Из меня льется поток невыговоренной боли, словно лава из жерла растревоженного вулкана, выплескивается боль – комками, болезненными сгустками очищается душа. Исповедальная молитва дается с трудом. Боль, боль, боль. Непрекращающаяся, на разрыв. Лилька играет желваками. И сейчас так похожа на моего Женьку, только вот они разные. В муже нет этой мягкости, мне иногда кажется.что у него стальные не только глаза. Мне уже много чего кажется, и это пугает. Пугает что это не просто глупые придумки. Что он и вправду не мой. И никогда моим не был.

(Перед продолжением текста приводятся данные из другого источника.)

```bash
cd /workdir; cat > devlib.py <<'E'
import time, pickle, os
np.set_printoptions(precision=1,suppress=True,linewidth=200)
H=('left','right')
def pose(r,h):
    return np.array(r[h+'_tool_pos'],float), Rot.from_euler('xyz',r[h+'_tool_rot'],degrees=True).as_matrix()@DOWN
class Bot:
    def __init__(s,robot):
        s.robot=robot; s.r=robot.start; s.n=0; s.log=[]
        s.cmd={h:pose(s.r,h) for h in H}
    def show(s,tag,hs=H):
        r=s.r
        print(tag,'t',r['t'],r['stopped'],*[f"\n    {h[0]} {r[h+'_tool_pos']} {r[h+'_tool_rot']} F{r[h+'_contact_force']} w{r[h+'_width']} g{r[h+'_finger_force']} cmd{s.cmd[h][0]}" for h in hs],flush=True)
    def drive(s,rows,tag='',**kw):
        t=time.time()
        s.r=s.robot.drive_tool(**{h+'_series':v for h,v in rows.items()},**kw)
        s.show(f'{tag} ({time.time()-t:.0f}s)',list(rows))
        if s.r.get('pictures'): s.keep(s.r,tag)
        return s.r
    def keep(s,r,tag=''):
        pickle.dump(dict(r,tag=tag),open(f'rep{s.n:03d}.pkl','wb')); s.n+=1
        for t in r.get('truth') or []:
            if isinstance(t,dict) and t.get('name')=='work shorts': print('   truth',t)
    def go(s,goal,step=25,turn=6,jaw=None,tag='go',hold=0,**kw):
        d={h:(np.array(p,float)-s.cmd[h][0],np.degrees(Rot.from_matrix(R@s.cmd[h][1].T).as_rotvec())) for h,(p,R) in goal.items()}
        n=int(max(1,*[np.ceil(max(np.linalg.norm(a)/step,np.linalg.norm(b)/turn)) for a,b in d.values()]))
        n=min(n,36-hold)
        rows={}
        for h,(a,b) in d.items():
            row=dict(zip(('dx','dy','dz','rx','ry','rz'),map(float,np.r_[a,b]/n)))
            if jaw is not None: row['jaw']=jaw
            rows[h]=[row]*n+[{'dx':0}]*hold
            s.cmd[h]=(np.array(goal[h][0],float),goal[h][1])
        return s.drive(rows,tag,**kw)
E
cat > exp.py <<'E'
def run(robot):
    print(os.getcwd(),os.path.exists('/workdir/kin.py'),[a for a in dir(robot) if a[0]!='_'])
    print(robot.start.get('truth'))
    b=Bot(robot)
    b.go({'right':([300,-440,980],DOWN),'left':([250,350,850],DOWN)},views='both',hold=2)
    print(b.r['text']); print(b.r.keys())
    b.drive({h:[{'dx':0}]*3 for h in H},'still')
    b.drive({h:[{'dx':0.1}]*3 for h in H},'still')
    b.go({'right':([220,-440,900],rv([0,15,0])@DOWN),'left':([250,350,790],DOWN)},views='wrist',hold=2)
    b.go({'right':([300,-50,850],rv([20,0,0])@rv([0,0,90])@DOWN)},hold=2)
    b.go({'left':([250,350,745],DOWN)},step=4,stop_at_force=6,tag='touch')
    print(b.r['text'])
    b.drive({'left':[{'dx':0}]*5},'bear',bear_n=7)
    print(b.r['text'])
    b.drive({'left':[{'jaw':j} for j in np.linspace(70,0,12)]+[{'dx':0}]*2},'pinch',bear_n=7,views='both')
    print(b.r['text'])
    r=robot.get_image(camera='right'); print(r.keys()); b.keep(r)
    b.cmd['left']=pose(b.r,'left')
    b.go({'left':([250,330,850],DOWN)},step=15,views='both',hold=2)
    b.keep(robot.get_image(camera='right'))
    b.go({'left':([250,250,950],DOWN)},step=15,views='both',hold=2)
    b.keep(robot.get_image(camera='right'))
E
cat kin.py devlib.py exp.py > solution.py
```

- А знаешь, я пожалуй надеру его чертову зажравшуюся задницу,- сипит Лилька, дослушав мою исповедь.- Я хочу, чтобы ты сейчас собрала свои вещи и взяла такси. Твоя малышка, ваша с Женькой... – поправляется она, и меня снова простреливает боль, но уже тупая, пережитая,- нельзя ждать до завтра, и не сойти с ума. Я позвоню своему знакомому – он врач. Хороший врач,самый лучший. Ты езжай к нему.
- Я еще не попрощалась с ней,- шепчу я, понимая, что просто оттягиваю неизбежное, Что эта птица – синица права. Надо отпустить, и постараться жить дальше.
- Она сейчас болтает ногами там, вон на том облаке. И недоумевает, почему ты просто не дашь ей уйти. У каждого своя судьба. Больно. Но если не вырывать из души кусками, а отсечь сразу, будет не так мучительно.
Слезы. Лилька их скрывает неумело. И шмыгает носом, отводя глаза. Понимает, что городит несусветную чушь. Но я так ей благодарна.
-Лера. Ты сильная. Прости, что мы с тобой так мало общались. Я просто никак не могла тебя понять. Эта твоя «внеземность» меня пугала. Но убей не понимаю, почему ты не рассказала моему брату о своем прошлом? Почему позволила ему вытаптывать и без того выжженую пустыню?